Question Statement

Find the equation of the circle with its centre lying on the line $x+y=2$ and passing through the points $(2,-2)$ and $(3,4)$.

---

Background and Explanation

To find the equation of a circle, we need its centre $(h,k)$ and its radius $r$. We use the property that the distance from the centre to any point on the circle is equal to the radius. If the centre lies on a given line, its coordinates must satisfy the equation of that line.

---

Solution

Let $C(h,k)$ be the centre of the circle.

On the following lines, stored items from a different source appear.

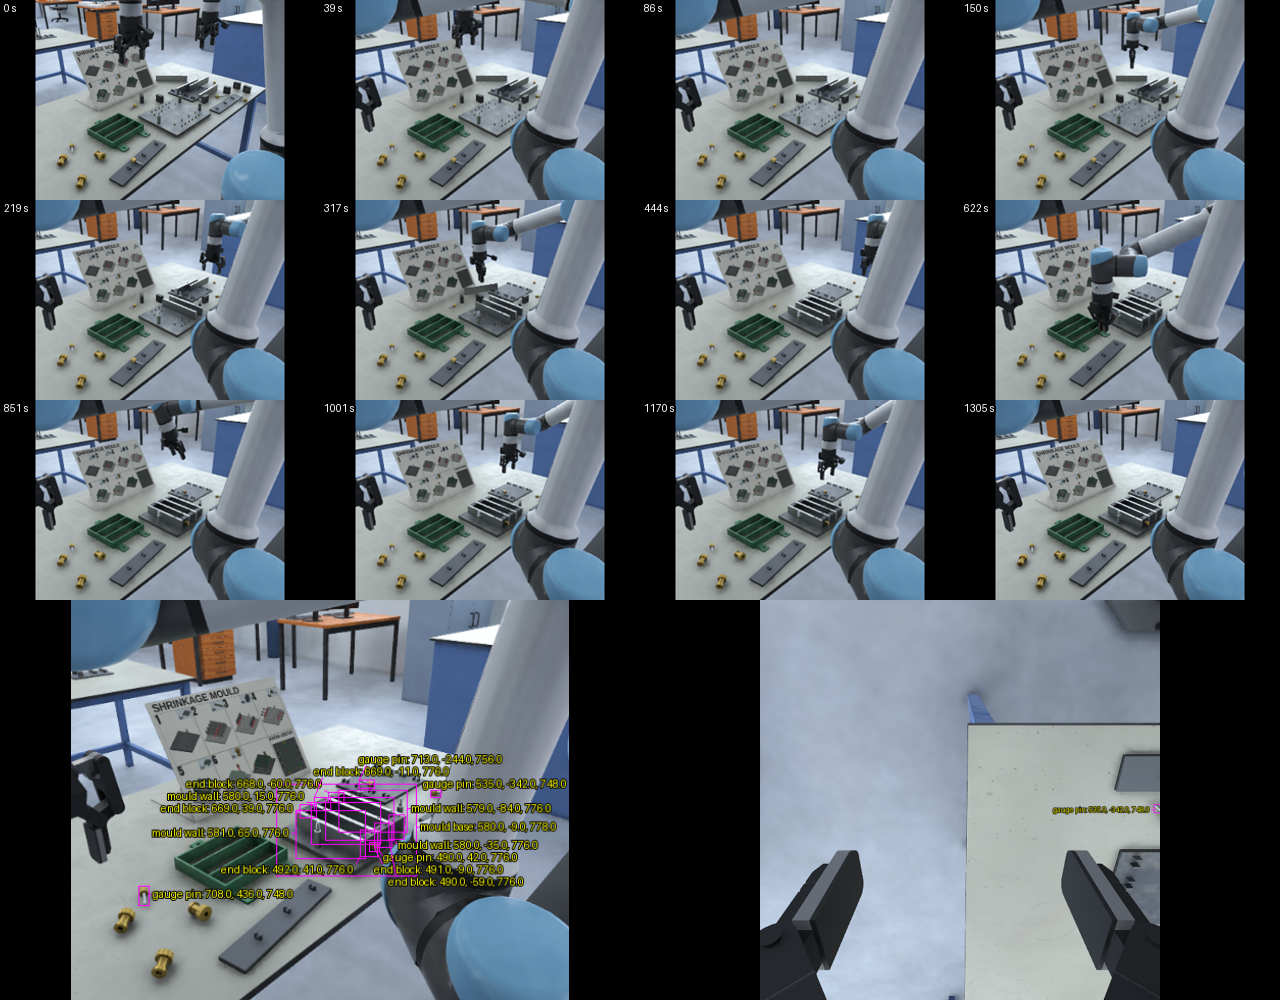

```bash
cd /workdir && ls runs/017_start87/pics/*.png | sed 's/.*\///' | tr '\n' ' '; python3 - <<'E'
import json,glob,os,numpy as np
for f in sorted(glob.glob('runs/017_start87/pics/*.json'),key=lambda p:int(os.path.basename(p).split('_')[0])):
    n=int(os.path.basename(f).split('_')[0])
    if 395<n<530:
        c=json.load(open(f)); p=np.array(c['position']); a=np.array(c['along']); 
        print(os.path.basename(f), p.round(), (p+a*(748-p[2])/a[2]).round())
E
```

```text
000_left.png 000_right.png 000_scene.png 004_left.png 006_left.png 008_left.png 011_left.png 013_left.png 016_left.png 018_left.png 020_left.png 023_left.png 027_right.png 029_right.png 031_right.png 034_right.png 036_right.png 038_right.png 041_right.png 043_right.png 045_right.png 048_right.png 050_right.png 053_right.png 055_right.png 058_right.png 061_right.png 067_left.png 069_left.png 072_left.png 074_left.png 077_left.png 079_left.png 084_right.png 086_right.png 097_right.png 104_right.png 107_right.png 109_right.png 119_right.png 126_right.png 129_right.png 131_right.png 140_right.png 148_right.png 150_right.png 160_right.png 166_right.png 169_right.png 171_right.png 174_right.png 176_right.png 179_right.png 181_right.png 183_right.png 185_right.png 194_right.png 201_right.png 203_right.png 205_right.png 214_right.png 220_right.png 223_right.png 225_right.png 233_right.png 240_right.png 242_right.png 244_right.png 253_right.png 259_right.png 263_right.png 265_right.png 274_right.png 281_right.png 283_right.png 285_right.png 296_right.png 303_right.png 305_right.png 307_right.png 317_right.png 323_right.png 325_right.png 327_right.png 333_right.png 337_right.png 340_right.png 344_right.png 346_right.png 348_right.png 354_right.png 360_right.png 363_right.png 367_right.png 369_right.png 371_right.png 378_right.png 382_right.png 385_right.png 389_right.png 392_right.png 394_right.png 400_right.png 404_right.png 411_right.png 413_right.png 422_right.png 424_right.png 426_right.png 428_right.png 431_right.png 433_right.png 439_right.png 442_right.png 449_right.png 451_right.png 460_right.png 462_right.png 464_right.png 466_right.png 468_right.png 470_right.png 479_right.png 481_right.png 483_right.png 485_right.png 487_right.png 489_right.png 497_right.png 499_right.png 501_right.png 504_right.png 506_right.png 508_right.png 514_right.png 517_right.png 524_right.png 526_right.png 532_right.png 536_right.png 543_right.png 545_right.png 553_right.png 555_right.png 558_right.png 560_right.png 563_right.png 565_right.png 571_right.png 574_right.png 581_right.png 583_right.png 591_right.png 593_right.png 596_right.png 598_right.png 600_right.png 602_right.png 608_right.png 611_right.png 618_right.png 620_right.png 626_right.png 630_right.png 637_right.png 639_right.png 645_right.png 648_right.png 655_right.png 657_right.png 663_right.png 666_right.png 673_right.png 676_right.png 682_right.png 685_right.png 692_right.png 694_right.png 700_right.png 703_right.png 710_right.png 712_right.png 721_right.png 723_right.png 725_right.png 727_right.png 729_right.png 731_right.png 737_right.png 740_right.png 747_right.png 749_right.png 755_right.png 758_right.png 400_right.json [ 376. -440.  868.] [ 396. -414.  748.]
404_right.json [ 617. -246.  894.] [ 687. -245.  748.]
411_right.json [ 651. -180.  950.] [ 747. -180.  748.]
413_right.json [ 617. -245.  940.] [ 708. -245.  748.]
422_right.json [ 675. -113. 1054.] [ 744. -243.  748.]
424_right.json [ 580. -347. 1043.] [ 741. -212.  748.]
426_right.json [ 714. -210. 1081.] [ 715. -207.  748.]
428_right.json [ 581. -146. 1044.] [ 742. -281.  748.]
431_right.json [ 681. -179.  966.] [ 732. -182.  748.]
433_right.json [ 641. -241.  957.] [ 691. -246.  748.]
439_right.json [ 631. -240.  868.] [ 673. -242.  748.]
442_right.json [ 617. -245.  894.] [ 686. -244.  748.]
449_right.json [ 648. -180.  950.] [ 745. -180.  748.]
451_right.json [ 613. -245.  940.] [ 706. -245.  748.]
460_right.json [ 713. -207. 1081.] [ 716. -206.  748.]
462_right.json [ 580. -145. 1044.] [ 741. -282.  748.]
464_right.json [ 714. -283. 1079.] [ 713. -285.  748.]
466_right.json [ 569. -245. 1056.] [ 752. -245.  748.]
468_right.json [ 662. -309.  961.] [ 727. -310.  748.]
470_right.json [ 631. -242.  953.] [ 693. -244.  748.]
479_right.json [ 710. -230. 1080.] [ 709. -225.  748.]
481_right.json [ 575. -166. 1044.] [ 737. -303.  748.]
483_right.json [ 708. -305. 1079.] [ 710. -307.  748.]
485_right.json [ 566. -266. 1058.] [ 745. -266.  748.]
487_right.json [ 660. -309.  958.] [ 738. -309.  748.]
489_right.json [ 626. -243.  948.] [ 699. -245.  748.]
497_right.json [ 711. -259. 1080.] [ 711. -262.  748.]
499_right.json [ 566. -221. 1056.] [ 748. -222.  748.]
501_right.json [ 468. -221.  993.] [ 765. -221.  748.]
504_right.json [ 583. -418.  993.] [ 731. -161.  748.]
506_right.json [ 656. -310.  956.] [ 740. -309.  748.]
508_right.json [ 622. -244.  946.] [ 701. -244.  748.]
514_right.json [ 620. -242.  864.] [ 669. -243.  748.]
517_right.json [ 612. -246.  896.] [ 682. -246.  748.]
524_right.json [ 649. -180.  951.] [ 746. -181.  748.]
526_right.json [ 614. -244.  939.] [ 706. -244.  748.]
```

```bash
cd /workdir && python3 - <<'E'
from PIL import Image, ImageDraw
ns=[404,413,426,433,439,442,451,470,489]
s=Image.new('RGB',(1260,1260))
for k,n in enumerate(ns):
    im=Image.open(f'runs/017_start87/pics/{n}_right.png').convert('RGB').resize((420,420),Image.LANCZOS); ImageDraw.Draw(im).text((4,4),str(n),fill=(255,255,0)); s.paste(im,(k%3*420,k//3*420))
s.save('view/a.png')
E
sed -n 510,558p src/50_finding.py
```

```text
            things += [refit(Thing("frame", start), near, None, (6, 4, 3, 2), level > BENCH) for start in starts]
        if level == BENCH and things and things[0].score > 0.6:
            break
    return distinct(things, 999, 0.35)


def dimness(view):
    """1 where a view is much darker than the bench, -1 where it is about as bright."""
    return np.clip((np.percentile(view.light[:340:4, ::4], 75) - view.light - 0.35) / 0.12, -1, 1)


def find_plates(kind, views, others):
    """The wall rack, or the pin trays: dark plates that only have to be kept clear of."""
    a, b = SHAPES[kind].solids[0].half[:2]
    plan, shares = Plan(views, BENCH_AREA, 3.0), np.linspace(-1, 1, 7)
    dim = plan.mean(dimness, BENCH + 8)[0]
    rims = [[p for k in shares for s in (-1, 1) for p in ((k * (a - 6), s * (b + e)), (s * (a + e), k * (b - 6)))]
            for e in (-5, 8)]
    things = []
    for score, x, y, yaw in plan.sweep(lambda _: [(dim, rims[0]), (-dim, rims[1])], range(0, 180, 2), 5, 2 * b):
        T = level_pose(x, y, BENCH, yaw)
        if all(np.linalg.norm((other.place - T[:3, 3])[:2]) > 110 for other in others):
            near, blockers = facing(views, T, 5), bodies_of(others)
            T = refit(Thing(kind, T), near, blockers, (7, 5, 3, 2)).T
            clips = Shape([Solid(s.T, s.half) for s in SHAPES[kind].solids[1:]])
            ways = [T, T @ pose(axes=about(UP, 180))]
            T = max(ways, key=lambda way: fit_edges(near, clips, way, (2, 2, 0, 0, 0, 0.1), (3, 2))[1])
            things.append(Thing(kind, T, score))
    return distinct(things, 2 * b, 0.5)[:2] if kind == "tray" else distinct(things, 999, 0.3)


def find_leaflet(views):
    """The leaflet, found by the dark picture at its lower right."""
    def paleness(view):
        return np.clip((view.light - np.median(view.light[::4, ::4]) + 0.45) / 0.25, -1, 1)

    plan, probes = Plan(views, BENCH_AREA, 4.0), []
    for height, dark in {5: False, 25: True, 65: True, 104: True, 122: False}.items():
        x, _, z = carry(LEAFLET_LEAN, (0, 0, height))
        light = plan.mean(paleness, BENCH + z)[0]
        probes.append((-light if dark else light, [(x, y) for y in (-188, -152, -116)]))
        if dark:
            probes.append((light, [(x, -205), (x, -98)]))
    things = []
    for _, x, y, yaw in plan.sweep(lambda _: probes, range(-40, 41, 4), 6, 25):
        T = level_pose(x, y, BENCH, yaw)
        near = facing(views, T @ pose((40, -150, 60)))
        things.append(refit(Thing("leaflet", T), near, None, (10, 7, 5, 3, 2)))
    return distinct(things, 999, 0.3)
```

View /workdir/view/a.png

1. Using the Line Equation

It is given that the centre lies on the line $x+y=2$. Therefore, the coordinates $(h,k)$ must satisfy this equation: $h+k=2$

2. Using the Distance Property

Let the given points be $A(2,-2)$ and $B(3,4)$. Since both points lie on the circle, the distance from the centre to $A$ must equal the distance from the centre to $B$ (both are equal to the radius $r$): $|AC|=|BC|$

Using the distance formula $\sqrt{(x_2-x_1{)}^2+(y_2-y_1{)}^2}$: $\sqrt{(h-2{)}^2+(k+2{)}^2}=\sqrt{(h-3{)}^2+(k-4{)}^2}$

Squaring both sides to remove the square roots: $(h-2{)}^2+(k+2{)}^2=(h-3{)}^2+(k-4{)}^2$

Expanding the squares: $h^2-4h+4+k^2+4k+4=h^2-6h+9+k^2-8k+16$

Cancel $h^2$ and $k^2$ from both sides and simplify: $-4h+4k+8=-6h-8k+25$ $2h+12k=17$

3. Solving for the Centre $(h,k)$

We now have a system of two linear equations:

1. $h+k=2$
2. $2h+12k=17$

Multiply equation (i) by 2: $2h+2k=4$

Subtract this from equation (ii): $(2h+12k)-(2h+2k)=17-4$ $10k=13$ $k=\frac{13}{10}$

Substitute $k=\frac{13}{10}$ back into equation (i): $h+\frac{13}{10}=2$ $h=2-\frac{13}{10}=\frac{20-13}{10}=\frac{7}{10}$

Thus, the centre of the circle is $C\left(\frac{7}{10},\frac{13}{10}\right)$.

4. Finding the Radius

The radius $r$ is the distance $|AC|$: $r=\sqrt{{\left(\frac{7}{10}-2\right)}^2+{\left(\frac{13}{10}+2\right)}^2}$ $r=\sqrt{{\left(-\frac{13}{10}\right)}^2+{\left(\frac{33}{10}\right)}^2}$ $r=\sqrt{\frac{169}{100}+\frac{1089}{100}}=\sqrt{\frac{1258}{100}}$

5. Equation of the Circle

Using the standard form $(x-h{)}^2+(y-k{)}^2=r^2$: ${\left(x-\frac{7}{10}\right)}^2+{\left(y-\frac{13}{10}\right)}^2={\left(\sqrt{\frac{1258}{100}}\right)}^2$

Expanding the terms: $x^2-\frac{7}{5}x+\frac{49}{100}+y^2-\frac{13}{5}y+\frac{169}{100}=\frac{1258}{100}$ $x^2+y^2-\frac{7}{5}x-\frac{13}{5}y+\frac{49+169-1258}{100}=0$ $x^2+y^2-\frac{7}{5}x-\frac{13}{5}y-\frac{1040}{100}=0$ $x^2+y^2-\frac{7}{5}x-\frac{13}{5}y-\frac{52}{5}=0$

Multiply the entire equation by 5 to clear the denominators: $5x^2+5y^2-7x-13y-52=0$

This is the required equation of the circle.

---

Key Formulas or Methods Used

• Standard Equation of a Circle: $(x-h{)}^2+(y-k{)}^2=r^2$
• Distance Formula: $d=\sqrt{(x_2-x_1{)}^2+(y_2-y_1{)}^2}$
• Linear Systems: Solving by elimination/substitution.
• Point-on-Line Property: If a point lies on a line, its coordinates satisfy the line's equation.

---

Summary of Steps

1. Define the centre as $(h,k)$ and substitute it into the line equation $x+y=2$.
2. Set the distance from the centre to $(2,-2)$ equal to the distance from the centre to $(3,4)$.
3. Simplify the resulting distance equation to get a second linear equation in terms of $h$ and $k$.
4. Solve the system of two equations to find the coordinates of the centre.
5. Calculate the radius squared ($r^2$) using the distance formula.
6. Substitute the centre and $r^2$ into the standard circle equation and simplify to the general form.